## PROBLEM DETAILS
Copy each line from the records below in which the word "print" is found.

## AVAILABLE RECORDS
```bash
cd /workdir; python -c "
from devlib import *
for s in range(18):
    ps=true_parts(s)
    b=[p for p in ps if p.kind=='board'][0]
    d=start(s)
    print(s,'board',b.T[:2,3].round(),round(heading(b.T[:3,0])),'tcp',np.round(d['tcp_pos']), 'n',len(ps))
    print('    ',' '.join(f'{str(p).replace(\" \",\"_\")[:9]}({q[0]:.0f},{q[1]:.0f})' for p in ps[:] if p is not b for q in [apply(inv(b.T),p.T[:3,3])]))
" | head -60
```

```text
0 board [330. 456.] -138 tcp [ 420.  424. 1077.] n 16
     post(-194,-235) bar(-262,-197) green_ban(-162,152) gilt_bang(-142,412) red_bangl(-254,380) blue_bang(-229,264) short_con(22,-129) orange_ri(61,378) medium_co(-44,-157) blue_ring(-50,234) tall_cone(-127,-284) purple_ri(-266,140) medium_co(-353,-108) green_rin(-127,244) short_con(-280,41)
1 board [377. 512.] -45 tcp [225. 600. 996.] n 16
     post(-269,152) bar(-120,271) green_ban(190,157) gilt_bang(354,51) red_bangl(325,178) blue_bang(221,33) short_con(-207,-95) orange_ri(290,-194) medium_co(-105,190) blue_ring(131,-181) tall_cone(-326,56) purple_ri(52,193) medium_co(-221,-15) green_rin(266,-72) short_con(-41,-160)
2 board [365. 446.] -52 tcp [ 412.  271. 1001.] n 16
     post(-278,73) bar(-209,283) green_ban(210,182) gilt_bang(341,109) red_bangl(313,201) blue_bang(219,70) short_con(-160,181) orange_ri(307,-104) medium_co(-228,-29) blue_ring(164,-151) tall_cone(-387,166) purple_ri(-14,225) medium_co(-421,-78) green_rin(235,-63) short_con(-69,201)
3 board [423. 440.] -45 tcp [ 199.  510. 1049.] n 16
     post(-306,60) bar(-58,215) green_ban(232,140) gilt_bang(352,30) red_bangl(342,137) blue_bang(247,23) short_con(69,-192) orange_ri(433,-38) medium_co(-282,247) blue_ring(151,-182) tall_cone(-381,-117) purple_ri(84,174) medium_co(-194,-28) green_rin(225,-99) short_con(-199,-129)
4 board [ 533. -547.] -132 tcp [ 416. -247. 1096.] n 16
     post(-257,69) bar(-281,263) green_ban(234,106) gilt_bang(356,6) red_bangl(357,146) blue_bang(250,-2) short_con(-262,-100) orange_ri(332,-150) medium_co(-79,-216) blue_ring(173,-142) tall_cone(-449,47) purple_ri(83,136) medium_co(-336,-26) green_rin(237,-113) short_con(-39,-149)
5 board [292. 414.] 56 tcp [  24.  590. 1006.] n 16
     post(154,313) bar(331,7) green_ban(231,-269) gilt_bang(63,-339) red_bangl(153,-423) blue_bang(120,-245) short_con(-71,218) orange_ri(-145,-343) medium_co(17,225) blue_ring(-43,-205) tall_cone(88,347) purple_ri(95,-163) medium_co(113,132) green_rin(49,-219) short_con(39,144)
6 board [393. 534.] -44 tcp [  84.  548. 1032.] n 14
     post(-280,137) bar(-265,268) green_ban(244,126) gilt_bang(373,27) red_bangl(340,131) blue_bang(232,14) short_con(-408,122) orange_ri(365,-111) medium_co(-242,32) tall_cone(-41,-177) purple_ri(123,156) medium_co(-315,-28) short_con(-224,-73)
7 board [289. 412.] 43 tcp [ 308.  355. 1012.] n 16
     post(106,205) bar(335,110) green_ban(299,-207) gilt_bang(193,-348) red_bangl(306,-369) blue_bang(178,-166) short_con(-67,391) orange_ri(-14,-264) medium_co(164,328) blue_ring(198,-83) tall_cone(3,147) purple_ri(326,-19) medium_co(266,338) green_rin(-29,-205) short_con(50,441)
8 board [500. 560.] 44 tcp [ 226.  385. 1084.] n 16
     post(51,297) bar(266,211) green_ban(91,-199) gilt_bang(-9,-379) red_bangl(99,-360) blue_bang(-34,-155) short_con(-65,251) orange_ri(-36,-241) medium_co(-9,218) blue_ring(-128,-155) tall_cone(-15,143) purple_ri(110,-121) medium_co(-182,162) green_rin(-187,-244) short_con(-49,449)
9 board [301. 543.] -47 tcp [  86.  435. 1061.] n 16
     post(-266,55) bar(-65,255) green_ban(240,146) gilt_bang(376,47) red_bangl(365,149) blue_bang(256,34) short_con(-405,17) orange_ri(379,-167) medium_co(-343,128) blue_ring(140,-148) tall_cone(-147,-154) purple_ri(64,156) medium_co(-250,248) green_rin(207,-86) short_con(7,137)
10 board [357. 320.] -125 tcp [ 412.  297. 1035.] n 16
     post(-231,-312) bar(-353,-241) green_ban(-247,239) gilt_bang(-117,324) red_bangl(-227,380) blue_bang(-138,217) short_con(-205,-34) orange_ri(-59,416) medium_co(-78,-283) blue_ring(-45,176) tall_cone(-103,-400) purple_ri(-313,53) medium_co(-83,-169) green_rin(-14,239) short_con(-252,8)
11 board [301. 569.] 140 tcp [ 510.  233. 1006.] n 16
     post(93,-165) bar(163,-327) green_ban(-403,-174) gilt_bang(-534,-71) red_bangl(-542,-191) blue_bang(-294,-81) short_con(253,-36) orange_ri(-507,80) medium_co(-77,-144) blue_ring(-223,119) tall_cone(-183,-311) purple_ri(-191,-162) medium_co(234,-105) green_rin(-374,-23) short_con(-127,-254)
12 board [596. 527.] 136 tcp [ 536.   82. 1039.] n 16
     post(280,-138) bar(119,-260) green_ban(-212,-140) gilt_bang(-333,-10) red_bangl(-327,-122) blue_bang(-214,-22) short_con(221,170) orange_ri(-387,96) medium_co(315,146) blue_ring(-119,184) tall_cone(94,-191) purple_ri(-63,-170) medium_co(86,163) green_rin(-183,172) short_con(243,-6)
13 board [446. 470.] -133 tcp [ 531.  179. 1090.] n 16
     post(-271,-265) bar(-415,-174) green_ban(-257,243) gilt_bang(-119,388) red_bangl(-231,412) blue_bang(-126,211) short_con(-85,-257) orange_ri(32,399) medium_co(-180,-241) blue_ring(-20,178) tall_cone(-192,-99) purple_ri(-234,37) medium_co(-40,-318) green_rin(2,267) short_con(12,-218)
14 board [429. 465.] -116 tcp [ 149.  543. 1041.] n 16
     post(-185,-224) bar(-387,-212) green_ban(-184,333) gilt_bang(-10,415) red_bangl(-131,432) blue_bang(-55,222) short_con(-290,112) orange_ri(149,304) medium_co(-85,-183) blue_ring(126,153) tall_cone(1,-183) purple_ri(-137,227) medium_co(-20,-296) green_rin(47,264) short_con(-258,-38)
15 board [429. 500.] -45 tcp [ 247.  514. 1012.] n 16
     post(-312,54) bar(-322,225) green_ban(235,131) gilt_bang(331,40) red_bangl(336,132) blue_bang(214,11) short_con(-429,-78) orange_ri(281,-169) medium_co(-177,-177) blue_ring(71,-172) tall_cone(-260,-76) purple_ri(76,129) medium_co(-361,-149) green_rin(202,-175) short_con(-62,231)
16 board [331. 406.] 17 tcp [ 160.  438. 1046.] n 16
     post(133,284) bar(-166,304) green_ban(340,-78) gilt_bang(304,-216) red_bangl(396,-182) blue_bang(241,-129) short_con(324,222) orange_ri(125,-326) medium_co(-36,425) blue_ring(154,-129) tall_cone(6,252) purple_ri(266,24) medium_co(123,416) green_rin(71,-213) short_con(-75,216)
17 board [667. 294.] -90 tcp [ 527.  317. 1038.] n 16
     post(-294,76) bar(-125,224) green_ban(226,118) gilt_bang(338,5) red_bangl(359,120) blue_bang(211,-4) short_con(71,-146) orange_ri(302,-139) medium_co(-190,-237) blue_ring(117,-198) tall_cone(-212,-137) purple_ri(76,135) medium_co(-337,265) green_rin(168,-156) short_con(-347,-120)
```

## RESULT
    print(s,'board',b.T[:2,3].round(),round(heading(b.T[:3,0])),'tcp',np.round(d['tcp_pos']), 'n',len(ps))
    print('    ',' '.join(f'{str(p).replace(\" \",\"_\")[:9]}({q[0]:.0f},{q[1]:.0f})' for p in ps[:] if p is not b for q in [apply(inv(b.T),p.T[:3,3])]))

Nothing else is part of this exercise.